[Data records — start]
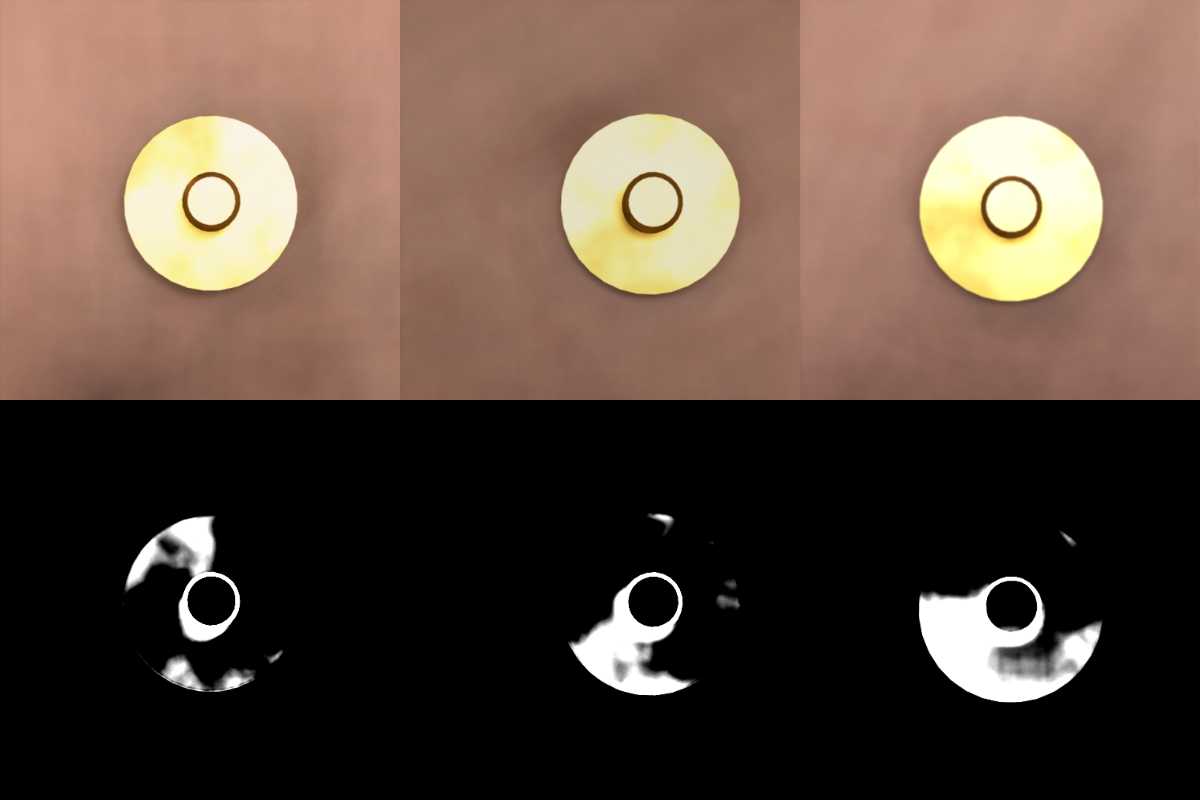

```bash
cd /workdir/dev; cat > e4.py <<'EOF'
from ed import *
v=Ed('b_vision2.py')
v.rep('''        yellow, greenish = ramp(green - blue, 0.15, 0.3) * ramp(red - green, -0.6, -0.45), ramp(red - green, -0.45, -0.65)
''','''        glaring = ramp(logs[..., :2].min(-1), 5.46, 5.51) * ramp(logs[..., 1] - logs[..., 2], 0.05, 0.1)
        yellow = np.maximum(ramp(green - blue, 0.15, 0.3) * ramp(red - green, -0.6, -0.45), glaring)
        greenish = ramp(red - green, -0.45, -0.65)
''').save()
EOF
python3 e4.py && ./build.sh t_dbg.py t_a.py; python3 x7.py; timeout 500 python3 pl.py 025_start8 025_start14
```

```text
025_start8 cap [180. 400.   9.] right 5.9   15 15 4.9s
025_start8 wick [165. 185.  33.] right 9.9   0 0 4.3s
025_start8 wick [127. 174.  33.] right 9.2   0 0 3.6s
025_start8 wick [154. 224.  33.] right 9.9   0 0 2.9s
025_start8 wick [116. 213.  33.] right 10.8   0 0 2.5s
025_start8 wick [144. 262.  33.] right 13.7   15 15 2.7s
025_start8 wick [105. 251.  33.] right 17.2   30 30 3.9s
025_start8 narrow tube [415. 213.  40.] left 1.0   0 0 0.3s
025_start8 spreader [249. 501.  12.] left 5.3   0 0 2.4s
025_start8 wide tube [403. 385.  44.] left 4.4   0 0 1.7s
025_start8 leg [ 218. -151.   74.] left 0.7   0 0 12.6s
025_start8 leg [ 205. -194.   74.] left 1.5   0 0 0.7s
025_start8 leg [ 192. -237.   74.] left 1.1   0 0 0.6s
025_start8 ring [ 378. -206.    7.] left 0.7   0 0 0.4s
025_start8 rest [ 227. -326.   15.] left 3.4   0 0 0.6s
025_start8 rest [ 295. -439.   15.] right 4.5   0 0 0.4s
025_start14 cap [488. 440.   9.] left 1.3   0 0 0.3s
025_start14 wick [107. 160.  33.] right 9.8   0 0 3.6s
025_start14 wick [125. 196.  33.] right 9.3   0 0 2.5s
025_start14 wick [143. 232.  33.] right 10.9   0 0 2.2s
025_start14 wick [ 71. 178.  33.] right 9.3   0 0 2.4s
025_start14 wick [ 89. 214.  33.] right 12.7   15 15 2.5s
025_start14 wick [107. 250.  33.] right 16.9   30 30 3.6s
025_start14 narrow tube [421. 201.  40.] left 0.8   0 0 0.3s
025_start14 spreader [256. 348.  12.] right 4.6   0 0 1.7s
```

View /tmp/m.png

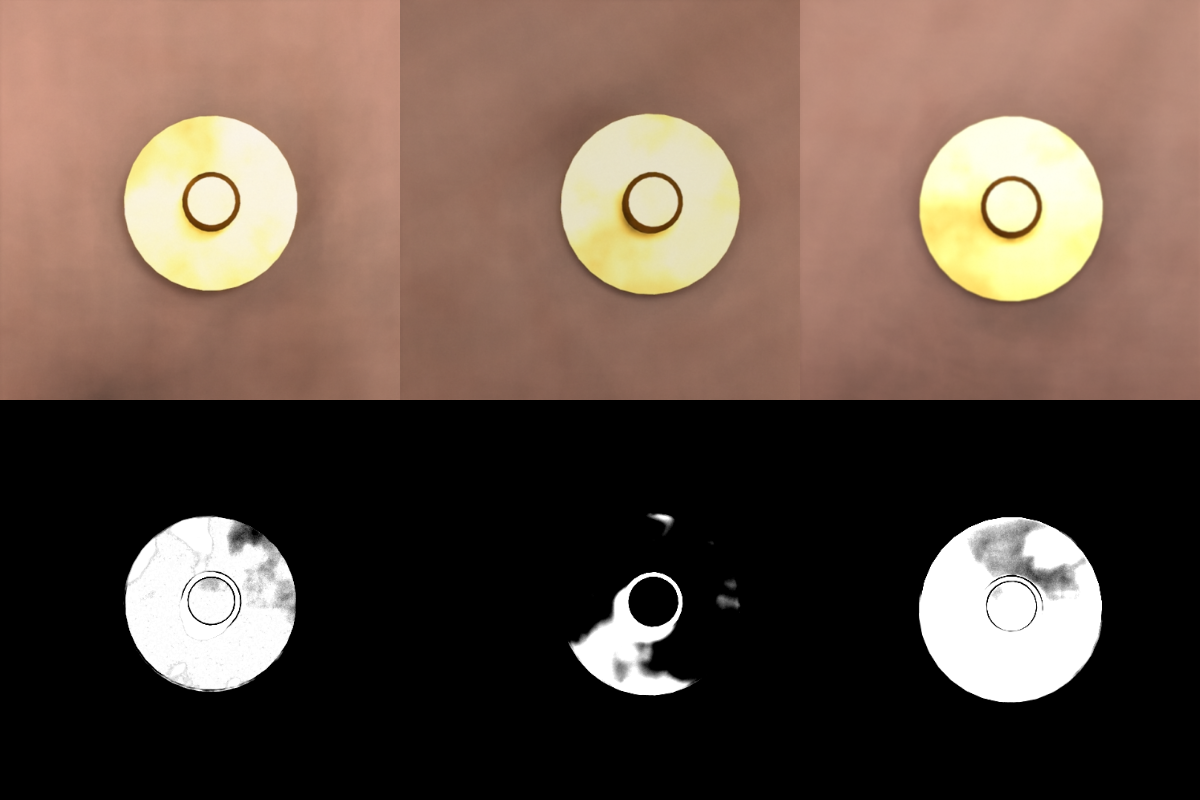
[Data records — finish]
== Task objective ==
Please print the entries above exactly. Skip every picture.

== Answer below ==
```bash
cd /workdir/dev; cat > e4.py <<'EOF'
from ed import *
v=Ed('b_vision2.py')
v.rep('''        yellow, greenish = ramp(green - blue, 0.15, 0.3) * ramp(red - green, -0.6, -0.45), ramp(red - green, -0.45, -0.65)
''','''        glaring = ramp(logs[..., :2].min(-1), 5.46, 5.51) * ramp(logs[..., 1] - logs[..., 2], 0.05, 0.1)
        yellow = np.maximum(ramp(green - blue, 0.15, 0.3) * ramp(red - green, -0.6, -0.45), glaring)
        greenish = ramp(red - green, -0.45, -0.65)
''').save()
EOF
python3 e4.py && ./build.sh t_dbg.py t_a.py; python3 x7.py; timeout 500 python3 pl.py 025_start8 025_start14
```

```text
025_start8 cap [180. 400.   9.] right 5.9   15 15 4.9s
025_start8 wick [165. 185.  33.] right 9.9   0 0 4.3s
025_start8 wick [127. 174.  33.] right 9.2   0 0 3.6s
025_start8 wick [154. 224.  33.] right 9.9   0 0 2.9s
025_start8 wick [116. 213.  33.] right 10.8   0 0 2.5s
025_start8 wick [144. 262.  33.] right 13.7   15 15 2.7s
025_start8 wick [105. 251.  33.] right 17.2   30 30 3.9s
025_start8 narrow tube [415. 213.  40.] left 1.0   0 0 0.3s
025_start8 spreader [249. 501.  12.] left 5.3   0 0 2.4s
025_start8 wide tube [403. 385.  44.] left 4.4   0 0 1.7s
025_start8 leg [ 218. -151.   74.] left 0.7   0 0 12.6s
025_start8 leg [ 205. -194.   74.] left 1.5   0 0 0.7s
025_start8 leg [ 192. -237.   74.] left 1.1   0 0 0.6s
025_start8 ring [ 378. -206.    7.] left 0.7   0 0 0.4s
025_start8 rest [ 227. -326.   15.] left 3.4   0 0 0.6s
025_start8 rest [ 295. -439.   15.] right 4.5   0 0 0.4s
025_start14 cap [488. 440.   9.] left 1.3   0 0 0.3s
025_start14 wick [107. 160.  33.] right 9.8   0 0 3.6s
025_start14 wick [125. 196.  33.] right 9.3   0 0 2.5s
025_start14 wick [143. 232.  33.] right 10.9   0 0 2.2s
025_start14 wick [ 71. 178.  33.] right 9.3   0 0 2.4s
025_start14 wick [ 89. 214.  33.] right 12.7   15 15 2.5s
025_start14 wick [107. 250.  33.] right 16.9   30 30 3.6s
025_start14 narrow tube [421. 201.  40.] left 0.8   0 0 0.3s
025_start14 spreader [256. 348.  12.] right 4.6   0 0 1.7s
```

View /tmp/m.png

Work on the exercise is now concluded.